Polish–North Korean maritime transport company

Chopol (조뽈), Chopolship, the Korean-Polish Shipping Society Chopol (Koreańsko-Polskie Towarzystwo Żeglugowe) was a Polish-North-Korean company that dealt in the maritime transport of goods, established during the communist Polish People's Republic era. It was the only company with Polish capital that operated in North Korea. It had a seat in Pyongyang, North Korea, and a branch in Gdynia, Poland.

== History ==
The company's history began in 1965, when the Korean-Polish Society of Brokers (조선-뽈스까중개인협회, Koreańsko-Polskie Towarzystwo Maklerów) was established, dealing in trade in sea cargo. It was transformed into Chopol.

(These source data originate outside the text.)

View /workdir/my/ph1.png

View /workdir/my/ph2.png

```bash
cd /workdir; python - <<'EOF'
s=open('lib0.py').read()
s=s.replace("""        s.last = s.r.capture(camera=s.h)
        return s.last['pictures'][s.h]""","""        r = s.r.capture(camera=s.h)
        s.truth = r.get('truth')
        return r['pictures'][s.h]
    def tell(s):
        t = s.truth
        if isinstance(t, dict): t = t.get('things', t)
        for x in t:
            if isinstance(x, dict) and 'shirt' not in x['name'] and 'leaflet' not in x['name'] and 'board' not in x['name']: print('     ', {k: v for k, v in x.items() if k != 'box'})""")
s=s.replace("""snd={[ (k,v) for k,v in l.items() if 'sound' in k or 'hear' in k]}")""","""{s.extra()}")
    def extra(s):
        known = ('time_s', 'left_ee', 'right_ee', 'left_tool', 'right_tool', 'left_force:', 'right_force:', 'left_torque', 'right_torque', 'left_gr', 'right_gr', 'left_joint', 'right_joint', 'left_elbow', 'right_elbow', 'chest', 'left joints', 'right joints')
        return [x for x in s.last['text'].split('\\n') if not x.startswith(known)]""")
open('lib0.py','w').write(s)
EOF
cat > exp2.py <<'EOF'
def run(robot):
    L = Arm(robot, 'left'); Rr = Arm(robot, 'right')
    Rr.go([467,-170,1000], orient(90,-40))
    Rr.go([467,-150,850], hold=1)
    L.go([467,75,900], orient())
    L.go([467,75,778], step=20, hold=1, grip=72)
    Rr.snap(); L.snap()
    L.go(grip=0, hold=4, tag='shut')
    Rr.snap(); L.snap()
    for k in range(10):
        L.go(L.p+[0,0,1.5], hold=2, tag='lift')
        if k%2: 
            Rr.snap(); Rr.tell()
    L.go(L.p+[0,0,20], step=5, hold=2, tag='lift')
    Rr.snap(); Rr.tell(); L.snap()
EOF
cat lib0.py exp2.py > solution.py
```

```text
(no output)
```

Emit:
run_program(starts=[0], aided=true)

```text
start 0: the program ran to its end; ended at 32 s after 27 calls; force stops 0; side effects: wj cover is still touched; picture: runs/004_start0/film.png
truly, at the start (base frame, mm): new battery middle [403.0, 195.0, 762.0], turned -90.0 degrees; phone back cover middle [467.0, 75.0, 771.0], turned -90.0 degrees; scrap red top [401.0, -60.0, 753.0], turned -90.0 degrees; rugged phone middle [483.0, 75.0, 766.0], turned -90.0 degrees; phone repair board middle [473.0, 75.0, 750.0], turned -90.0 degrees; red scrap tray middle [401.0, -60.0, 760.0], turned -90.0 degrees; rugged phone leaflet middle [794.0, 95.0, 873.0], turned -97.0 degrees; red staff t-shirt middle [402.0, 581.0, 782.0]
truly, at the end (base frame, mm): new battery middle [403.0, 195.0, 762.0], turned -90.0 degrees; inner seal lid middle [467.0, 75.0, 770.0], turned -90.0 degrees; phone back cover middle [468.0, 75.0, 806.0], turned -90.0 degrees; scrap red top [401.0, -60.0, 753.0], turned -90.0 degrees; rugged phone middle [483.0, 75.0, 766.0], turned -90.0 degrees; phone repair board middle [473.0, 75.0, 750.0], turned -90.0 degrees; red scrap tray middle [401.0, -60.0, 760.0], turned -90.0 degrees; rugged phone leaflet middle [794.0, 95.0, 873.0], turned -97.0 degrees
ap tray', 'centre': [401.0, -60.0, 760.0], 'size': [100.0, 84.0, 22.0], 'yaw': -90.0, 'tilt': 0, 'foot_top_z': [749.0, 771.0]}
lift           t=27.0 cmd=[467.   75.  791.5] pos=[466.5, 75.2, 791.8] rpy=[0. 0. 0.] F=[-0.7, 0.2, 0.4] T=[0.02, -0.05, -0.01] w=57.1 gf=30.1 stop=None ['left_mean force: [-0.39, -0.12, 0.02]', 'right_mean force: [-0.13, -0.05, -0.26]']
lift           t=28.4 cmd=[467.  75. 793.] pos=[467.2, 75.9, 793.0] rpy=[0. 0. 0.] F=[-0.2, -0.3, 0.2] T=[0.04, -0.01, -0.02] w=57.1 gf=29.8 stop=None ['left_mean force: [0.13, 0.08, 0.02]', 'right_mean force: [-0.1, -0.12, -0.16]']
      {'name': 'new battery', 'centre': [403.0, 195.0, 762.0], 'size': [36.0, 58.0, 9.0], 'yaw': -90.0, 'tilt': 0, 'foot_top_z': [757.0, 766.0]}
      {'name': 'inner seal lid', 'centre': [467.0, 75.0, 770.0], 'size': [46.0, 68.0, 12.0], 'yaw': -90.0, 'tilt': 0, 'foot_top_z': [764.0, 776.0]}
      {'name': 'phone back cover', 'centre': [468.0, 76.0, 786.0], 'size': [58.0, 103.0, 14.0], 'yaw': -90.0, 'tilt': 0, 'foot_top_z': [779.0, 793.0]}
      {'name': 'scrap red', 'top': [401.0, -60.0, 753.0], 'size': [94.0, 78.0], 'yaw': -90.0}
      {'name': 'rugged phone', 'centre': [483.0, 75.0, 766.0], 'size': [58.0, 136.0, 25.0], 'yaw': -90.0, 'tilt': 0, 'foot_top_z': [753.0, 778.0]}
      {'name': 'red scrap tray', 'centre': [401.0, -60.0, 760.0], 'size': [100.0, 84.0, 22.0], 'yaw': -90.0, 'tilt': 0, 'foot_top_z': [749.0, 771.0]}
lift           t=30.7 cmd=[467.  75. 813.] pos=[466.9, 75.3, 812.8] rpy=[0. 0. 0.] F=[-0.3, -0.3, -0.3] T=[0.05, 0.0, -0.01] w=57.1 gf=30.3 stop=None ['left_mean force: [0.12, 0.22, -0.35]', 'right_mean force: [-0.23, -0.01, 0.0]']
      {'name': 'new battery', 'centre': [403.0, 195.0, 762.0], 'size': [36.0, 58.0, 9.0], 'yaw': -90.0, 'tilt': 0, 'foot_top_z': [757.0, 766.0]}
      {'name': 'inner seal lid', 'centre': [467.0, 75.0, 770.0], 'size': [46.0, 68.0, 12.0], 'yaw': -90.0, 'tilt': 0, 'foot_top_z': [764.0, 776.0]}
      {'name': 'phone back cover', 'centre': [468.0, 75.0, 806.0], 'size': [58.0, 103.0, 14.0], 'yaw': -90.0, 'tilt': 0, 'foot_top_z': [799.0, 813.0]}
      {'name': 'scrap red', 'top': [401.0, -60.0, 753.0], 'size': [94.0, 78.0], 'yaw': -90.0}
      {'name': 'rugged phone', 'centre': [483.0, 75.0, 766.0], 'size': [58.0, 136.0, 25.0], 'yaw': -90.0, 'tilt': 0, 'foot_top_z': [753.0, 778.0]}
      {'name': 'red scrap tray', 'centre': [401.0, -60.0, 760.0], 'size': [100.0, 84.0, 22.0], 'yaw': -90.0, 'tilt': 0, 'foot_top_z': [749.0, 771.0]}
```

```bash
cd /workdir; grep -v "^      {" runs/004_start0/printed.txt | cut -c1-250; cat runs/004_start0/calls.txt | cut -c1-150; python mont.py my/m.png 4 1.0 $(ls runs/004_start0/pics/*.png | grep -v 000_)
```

The company was established in 1987 in order to maintain a constant trade exchange. It was supposed to bring magnesite to the Polish People's Republic, while Polish coke was to be transported to North Korea. The company had a small fleet, initially consisting of several vessels (including Pukchang, Pong Su), but eventually only one — the Chopol 2 bulk carrier, which cruised mainly in the region of Southeast Asia. The crew of the ship were exclusively Koreans.

During its activity, the company dealt with transport (except for assumed goods, i.e. coke and magnesite), including: rice, sugar and wood.

The company was liquidated on July 12, 2018.